Так я обставил свой заработок в ожидании того, что буду писать как беллетрист и автор более крупных журнальных статей. Но прямых связей с тогдашними петербургскими толстыми журналами у меня еще не было.
Поселился я опять в Латинском квартале, на самом Boulevard St. Michel - главной артерии "квартала школ", как парижане до сих пор зовут эту часть города.
Тогда из студенческих кафе одним из самых бойких было Кафе молодой Франции, и теперь еще существующее, хотя и в измененном виде. Верхний над ним этаж занимали меблированные комнаты, довольно чистенькие, содержимые "мадамой" с манерами и тоном светской женщины. Было это уже подороже того, что мы с москвичами платили в Hotel Lincoln. Из них ботаник Петунников вернулся в Россию, а Вырубов совсем устроился в Париже, взял квартиру, отделал ее и стал поживать, как русский парижанин. Он продолжал свои работы по химии и минералогии, интересовался и медициной и расширял свое знакомство в научных сферах. Тогда уже он задумывал издавать с Литтре философский журнал. У него стали собираться позитивисты. А к следующему сезону он назначил дни - сколько помню, по четвергам, и через три года в один из них состоялось и мое настоящее знакомство с А. И. Герценом.
Программа моего парижского дня делалась гораздо разнообразнее, а стало быть, и пестрее. Я уже был корреспондент и обязан был следить за всякими выдающимися сторонами парижской жизни.
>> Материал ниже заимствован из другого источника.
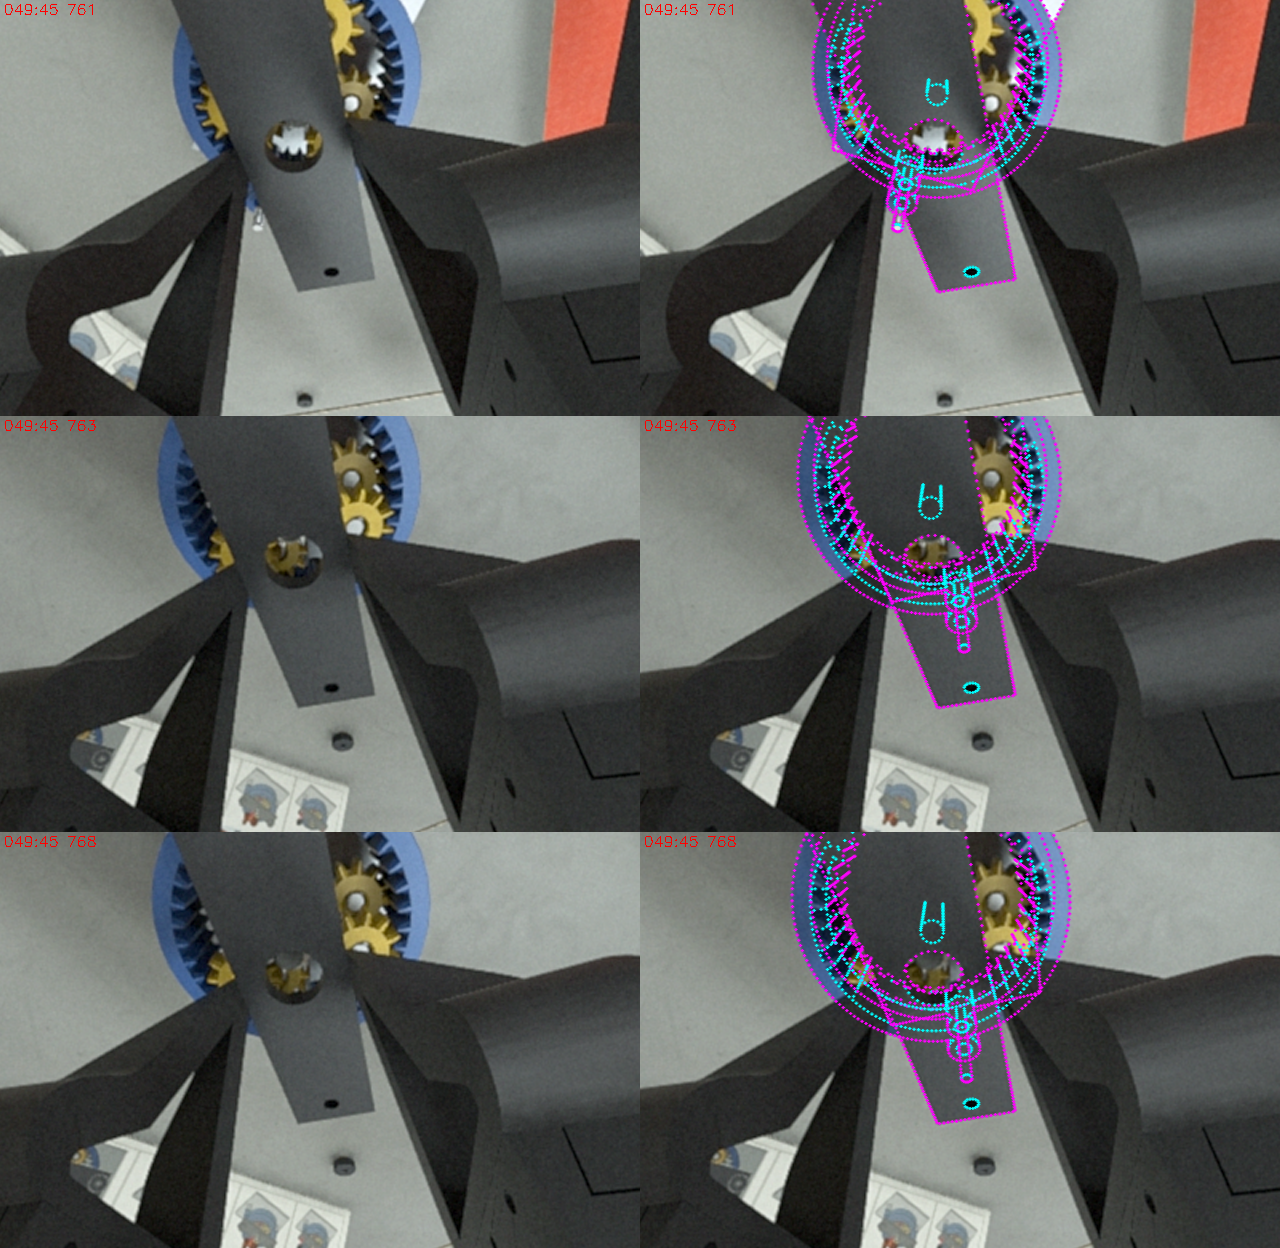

До открытия Всемирной выставки на Марсовом поле, в апреле, я имел достаточно досуга, чтобы отдаться моему специальному интересу к театру.
Познакомился я еще в предыдущий сезон с одним из старейших корифеев "Французской комедии" - Сансоном, представителем всех традиций "Дома Мольера". Он тогда уже сошел со сцены, но оставался еще преподавателем декламации в Консерватории. Я уже бывал у него в гостях, в одной из дальних местностей Парижа, в "Auteuil". Тогда он собирал к себе по вечерам своих учеников и бывших сослуживцев. У него я познакомился и с знаменитым актером Буффе, тогда уже отставным.